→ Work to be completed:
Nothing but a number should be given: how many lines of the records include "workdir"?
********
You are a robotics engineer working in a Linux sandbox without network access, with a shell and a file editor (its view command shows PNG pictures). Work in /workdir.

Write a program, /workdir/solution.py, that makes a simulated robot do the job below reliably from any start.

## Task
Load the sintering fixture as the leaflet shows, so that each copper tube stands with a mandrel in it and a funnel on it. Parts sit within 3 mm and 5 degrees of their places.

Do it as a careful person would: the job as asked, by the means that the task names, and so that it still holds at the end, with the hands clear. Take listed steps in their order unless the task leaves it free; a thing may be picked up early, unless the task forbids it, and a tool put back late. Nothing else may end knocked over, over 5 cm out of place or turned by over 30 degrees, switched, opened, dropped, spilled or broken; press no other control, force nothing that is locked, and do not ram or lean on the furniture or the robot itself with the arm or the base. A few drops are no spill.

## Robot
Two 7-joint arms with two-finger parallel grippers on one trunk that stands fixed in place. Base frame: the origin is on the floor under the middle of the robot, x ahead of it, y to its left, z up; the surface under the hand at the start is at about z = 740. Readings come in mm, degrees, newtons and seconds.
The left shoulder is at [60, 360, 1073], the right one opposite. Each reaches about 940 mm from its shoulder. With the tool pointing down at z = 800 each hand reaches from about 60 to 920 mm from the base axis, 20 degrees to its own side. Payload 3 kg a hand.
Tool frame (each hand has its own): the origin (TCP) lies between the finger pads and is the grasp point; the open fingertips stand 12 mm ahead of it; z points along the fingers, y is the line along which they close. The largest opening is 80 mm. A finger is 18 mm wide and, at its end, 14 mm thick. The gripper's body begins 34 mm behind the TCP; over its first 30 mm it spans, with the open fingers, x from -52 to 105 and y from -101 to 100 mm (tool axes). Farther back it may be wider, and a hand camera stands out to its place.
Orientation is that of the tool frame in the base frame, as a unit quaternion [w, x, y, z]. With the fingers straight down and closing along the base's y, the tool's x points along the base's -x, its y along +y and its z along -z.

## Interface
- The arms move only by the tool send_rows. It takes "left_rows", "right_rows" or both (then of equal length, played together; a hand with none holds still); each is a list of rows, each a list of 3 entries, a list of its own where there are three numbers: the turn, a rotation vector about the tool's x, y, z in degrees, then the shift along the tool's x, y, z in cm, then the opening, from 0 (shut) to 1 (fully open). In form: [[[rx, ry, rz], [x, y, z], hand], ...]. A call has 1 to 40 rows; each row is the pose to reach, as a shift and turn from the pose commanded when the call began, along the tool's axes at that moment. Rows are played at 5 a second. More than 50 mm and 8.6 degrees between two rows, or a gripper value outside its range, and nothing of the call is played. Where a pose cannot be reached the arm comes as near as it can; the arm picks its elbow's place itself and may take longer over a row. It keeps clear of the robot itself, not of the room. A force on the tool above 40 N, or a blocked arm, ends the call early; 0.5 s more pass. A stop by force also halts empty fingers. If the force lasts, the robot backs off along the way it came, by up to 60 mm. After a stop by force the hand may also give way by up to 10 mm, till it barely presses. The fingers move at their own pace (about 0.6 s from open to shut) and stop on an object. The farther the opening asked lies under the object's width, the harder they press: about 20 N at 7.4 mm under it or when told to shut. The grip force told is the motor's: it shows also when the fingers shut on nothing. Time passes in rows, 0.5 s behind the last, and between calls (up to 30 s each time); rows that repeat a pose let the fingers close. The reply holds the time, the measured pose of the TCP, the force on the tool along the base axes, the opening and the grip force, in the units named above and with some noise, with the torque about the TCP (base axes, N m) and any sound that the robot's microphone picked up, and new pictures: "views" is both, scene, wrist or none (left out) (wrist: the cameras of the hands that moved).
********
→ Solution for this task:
2